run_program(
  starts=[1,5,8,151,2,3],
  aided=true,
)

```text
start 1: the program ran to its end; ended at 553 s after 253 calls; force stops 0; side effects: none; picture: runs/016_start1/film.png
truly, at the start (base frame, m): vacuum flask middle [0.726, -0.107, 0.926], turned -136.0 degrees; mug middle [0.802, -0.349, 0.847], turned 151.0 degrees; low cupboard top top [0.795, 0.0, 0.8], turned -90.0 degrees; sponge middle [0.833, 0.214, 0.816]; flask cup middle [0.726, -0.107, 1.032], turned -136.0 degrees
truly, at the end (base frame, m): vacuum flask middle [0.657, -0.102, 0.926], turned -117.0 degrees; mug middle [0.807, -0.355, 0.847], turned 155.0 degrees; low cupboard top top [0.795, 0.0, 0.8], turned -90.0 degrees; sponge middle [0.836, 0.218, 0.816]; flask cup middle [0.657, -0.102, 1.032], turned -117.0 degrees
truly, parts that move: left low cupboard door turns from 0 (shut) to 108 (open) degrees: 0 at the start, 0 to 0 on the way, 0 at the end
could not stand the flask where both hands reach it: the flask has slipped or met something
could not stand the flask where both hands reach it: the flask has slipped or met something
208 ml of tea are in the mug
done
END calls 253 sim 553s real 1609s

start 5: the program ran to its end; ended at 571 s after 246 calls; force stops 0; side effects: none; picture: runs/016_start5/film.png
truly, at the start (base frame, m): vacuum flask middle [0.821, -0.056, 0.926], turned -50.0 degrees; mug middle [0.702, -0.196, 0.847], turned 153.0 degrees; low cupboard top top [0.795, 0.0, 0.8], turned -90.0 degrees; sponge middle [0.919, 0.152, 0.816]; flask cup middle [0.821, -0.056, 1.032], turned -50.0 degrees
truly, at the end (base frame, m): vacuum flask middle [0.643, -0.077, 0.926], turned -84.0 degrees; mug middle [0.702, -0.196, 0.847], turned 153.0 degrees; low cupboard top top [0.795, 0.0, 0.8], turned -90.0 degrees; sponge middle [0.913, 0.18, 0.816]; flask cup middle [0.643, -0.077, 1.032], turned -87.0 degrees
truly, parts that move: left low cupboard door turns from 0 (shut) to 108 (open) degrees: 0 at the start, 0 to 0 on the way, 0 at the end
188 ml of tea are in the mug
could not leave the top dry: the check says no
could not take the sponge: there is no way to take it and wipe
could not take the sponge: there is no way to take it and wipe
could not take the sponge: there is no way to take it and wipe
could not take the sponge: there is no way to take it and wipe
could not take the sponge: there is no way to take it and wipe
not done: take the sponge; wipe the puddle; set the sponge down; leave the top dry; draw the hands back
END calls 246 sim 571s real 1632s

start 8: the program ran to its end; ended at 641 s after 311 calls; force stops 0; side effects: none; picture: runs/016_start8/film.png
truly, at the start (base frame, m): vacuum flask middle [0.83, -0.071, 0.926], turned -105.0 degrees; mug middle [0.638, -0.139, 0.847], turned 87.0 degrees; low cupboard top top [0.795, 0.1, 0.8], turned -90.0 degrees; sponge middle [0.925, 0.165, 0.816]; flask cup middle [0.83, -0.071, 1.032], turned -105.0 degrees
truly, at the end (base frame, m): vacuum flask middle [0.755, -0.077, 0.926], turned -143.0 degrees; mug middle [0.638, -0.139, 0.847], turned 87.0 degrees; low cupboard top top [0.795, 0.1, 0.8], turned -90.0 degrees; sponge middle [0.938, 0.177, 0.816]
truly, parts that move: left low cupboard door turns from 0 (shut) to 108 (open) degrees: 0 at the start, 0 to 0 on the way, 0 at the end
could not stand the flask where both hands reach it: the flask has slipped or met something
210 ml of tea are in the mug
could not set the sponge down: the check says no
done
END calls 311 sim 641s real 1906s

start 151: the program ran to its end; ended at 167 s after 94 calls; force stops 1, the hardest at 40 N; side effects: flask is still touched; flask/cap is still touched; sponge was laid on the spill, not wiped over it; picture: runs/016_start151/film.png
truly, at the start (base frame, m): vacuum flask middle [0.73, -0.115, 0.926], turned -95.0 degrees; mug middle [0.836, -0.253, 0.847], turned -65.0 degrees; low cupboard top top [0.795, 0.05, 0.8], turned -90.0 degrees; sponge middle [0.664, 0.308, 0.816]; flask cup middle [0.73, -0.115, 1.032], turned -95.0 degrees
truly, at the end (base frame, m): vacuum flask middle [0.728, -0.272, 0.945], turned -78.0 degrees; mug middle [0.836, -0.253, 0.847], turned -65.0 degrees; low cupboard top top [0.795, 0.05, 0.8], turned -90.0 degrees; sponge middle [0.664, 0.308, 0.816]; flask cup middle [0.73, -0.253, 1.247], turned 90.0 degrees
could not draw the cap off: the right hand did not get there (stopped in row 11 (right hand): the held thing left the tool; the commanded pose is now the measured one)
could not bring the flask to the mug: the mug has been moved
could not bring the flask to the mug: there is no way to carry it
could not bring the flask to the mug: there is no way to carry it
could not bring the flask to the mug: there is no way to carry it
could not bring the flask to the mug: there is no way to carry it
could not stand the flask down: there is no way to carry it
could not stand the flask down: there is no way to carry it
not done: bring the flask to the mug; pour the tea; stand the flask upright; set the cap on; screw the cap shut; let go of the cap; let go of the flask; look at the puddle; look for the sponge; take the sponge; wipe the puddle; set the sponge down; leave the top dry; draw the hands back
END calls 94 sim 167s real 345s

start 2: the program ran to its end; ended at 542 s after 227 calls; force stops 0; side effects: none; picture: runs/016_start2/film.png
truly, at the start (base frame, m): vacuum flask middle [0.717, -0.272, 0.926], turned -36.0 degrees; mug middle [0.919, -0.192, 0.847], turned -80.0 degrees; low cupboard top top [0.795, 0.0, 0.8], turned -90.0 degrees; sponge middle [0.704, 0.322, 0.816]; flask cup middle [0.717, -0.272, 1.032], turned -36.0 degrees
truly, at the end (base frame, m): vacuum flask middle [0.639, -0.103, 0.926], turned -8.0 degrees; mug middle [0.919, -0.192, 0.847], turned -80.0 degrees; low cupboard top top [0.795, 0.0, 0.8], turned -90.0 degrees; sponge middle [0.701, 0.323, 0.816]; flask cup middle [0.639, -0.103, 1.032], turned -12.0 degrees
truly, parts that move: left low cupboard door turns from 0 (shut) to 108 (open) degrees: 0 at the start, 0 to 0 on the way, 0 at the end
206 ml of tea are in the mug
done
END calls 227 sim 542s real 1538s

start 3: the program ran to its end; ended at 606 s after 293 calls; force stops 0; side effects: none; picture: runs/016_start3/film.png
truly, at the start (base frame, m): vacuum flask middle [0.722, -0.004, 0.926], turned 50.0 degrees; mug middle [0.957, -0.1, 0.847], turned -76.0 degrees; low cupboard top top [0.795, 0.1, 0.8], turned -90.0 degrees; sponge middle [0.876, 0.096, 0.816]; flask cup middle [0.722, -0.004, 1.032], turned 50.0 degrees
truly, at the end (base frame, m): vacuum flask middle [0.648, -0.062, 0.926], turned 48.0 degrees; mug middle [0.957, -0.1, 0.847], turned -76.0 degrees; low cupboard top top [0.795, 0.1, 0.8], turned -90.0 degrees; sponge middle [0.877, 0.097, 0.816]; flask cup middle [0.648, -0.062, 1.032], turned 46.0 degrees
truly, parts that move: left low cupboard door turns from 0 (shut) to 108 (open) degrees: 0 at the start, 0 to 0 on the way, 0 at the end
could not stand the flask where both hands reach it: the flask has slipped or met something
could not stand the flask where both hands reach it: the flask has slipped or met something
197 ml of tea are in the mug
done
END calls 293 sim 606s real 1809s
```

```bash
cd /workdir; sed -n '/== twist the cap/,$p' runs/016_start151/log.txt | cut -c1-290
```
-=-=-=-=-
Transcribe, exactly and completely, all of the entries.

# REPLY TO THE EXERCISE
run_program(
  starts=[1,5,8,151,2,3],
  aided=true,
)

```text
start 1: the program ran to its end; ended at 553 s after 253 calls; force stops 0; side effects: none; picture: runs/016_start1/film.png
truly, at the start (base frame, m): vacuum flask middle [0.726, -0.107, 0.926], turned -136.0 degrees; mug middle [0.802, -0.349, 0.847], turned 151.0 degrees; low cupboard top top [0.795, 0.0, 0.8], turned -90.0 degrees; sponge middle [0.833, 0.214, 0.816]; flask cup middle [0.726, -0.107, 1.032], turned -136.0 degrees
truly, at the end (base frame, m): vacuum flask middle [0.657, -0.102, 0.926], turned -117.0 degrees; mug middle [0.807, -0.355, 0.847], turned 155.0 degrees; low cupboard top top [0.795, 0.0, 0.8], turned -90.0 degrees; sponge middle [0.836, 0.218, 0.816]; flask cup middle [0.657, -0.102, 1.032], turned -117.0 degrees
truly, parts that move: left low cupboard door turns from 0 (shut) to 108 (open) degrees: 0 at the start, 0 to 0 on the way, 0 at the end
could not stand the flask where both hands reach it: the flask has slipped or met something
could not stand the flask where both hands reach it: the flask has slipped or met something
208 ml of tea are in the mug
done
END calls 253 sim 553s real 1609s

start 5: the program ran to its end; ended at 571 s after 246 calls; force stops 0; side effects: none; picture: runs/016_start5/film.png
truly, at the start (base frame, m): vacuum flask middle [0.821, -0.056, 0.926], turned -50.0 degrees; mug middle [0.702, -0.196, 0.847], turned 153.0 degrees; low cupboard top top [0.795, 0.0, 0.8], turned -90.0 degrees; sponge middle [0.919, 0.152, 0.816]; flask cup middle [0.821, -0.056, 1.032], turned -50.0 degrees
truly, at the end (base frame, m): vacuum flask middle [0.643, -0.077, 0.926], turned -84.0 degrees; mug middle [0.702, -0.196, 0.847], turned 153.0 degrees; low cupboard top top [0.795, 0.0, 0.8], turned -90.0 degrees; sponge middle [0.913, 0.18, 0.816]; flask cup middle [0.643, -0.077, 1.032], turned -87.0 degrees
truly, parts that move: left low cupboard door turns from 0 (shut) to 108 (open) degrees: 0 at the start, 0 to 0 on the way, 0 at the end
188 ml of tea are in the mug
could not leave the top dry: the check says no
could not take the sponge: there is no way to take it and wipe
could not take the sponge: there is no way to take it and wipe
could not take the sponge: there is no way to take it and wipe
could not take the sponge: there is no way to take it and wipe
could not take the sponge: there is no way to take it and wipe
not done: take the sponge; wipe the puddle; set the sponge down; leave the top dry; draw the hands back
END calls 246 sim 571s real 1632s

start 8: the program ran to its end; ended at 641 s after 311 calls; force stops 0; side effects: none; picture: runs/016_start8/film.png
truly, at the start (base frame, m): vacuum flask middle [0.83, -0.071, 0.926], turned -105.0 degrees; mug middle [0.638, -0.139, 0.847], turned 87.0 degrees; low cupboard top top [0.795, 0.1, 0.8], turned -90.0 degrees; sponge middle [0.925, 0.165, 0.816]; flask cup middle [0.83, -0.071, 1.032], turned -105.0 degrees
truly, at the end (base frame, m): vacuum flask middle [0.755, -0.077, 0.926], turned -143.0 degrees; mug middle [0.638, -0.139, 0.847], turned 87.0 degrees; low cupboard top top [0.795, 0.1, 0.8], turned -90.0 degrees; sponge middle [0.938, 0.177, 0.816]
truly, parts that move: left low cupboard door turns from 0 (shut) to 108 (open) degrees: 0 at the start, 0 to 0 on the way, 0 at the end
could not stand the flask where both hands reach it: the flask has slipped or met something
210 ml of tea are in the mug
could not set the sponge down: the check says no
done
END calls 311 sim 641s real 1906s

start 151: the program ran to its end; ended at 167 s after 94 calls; force stops 1, the hardest at 40 N; side effects: flask is still touched; flask/cap is still touched; sponge was laid on the spill, not wiped over it; picture: runs/016_start151/film.png
truly, at the start (base frame, m): vacuum flask middle [0.73, -0.115, 0.926], turned -95.0 degrees; mug middle [0.836, -0.253, 0.847], turned -65.0 degrees; low cupboard top top [0.795, 0.05, 0.8], turned -90.0 degrees; sponge middle [0.664, 0.308, 0.816]; flask cup middle [0.73, -0.115, 1.032], turned -95.0 degrees
truly, at the end (base frame, m): vacuum flask middle [0.728, -0.272, 0.945], turned -78.0 degrees; mug middle [0.836, -0.253, 0.847], turned -65.0 degrees; low cupboard top top [0.795, 0.05, 0.8], turned -90.0 degrees; sponge middle [0.664, 0.308, 0.816]; flask cup middle [0.73, -0.253, 1.247], turned 90.0 degrees
could not draw the cap off: the right hand did not get there (stopped in row 11 (right hand): the held thing left the tool; the commanded pose is now the measured one)
could not bring the flask to the mug: the mug has been moved
could not bring the flask to the mug: there is no way to carry it
could not bring the flask to the mug: there is no way to carry it
could not bring the flask to the mug: there is no way to carry it
could not bring the flask to the mug: there is no way to carry it
could not stand the flask down: there is no way to carry it
could not stand the flask down: there is no way to carry it
not done: bring the flask to the mug; pour the tea; stand the flask upright; set the cap on; screw the cap shut; let go of the cap; let go of the flask; look at the puddle; look for the sponge; take the sponge; wipe the puddle; set the sponge down; leave the top dry; draw the hands back
END calls 94 sim 167s real 345s

start 2: the program ran to its end; ended at 542 s after 227 calls; force stops 0; side effects: none; picture: runs/016_start2/film.png
truly, at the start (base frame, m): vacuum flask middle [0.717, -0.272, 0.926], turned -36.0 degrees; mug middle [0.919, -0.192, 0.847], turned -80.0 degrees; low cupboard top top [0.795, 0.0, 0.8], turned -90.0 degrees; sponge middle [0.704, 0.322, 0.816]; flask cup middle [0.717, -0.272, 1.032], turned -36.0 degrees
truly, at the end (base frame, m): vacuum flask middle [0.639, -0.103, 0.926], turned -8.0 degrees; mug middle [0.919, -0.192, 0.847], turned -80.0 degrees; low cupboard top top [0.795, 0.0, 0.8], turned -90.0 degrees; sponge middle [0.701, 0.323, 0.816]; flask cup middle [0.639, -0.103, 1.032], turned -12.0 degrees
truly, parts that move: left low cupboard door turns from 0 (shut) to 108 (open) degrees: 0 at the start, 0 to 0 on the way, 0 at the end
206 ml of tea are in the mug
done
END calls 227 sim 542s real 1538s

start 3: the program ran to its end; ended at 606 s after 293 calls; force stops 0; side effects: none; picture: runs/016_start3/film.png
truly, at the start (base frame, m): vacuum flask middle [0.722, -0.004, 0.926], turned 50.0 degrees; mug middle [0.957, -0.1, 0.847], turned -76.0 degrees; low cupboard top top [0.795, 0.1, 0.8], turned -90.0 degrees; sponge middle [0.876, 0.096, 0.816]; flask cup middle [0.722, -0.004, 1.032], turned 50.0 degrees
truly, at the end (base frame, m): vacuum flask middle [0.648, -0.062, 0.926], turned 48.0 degrees; mug middle [0.957, -0.1, 0.847], turned -76.0 degrees; low cupboard top top [0.795, 0.1, 0.8], turned -90.0 degrees; sponge middle [0.877, 0.097, 0.816]; flask cup middle [0.648, -0.062, 1.032], turned 46.0 degrees
truly, parts that move: left low cupboard door turns from 0 (shut) to 108 (open) degrees: 0 at the start, 0 to 0 on the way, 0 at the end
could not stand the flask where both hands reach it: the flask has slipped or met something
could not stand the flask where both hands reach it: the flask has slipped or met something
197 ml of tea are in the mug
done
END calls 293 sim 606s real 1809s
```

```bash
cd /workdir; sed -n '/== twist the cap/,$p' runs/016_start151/log.txt | cut -c1-290
```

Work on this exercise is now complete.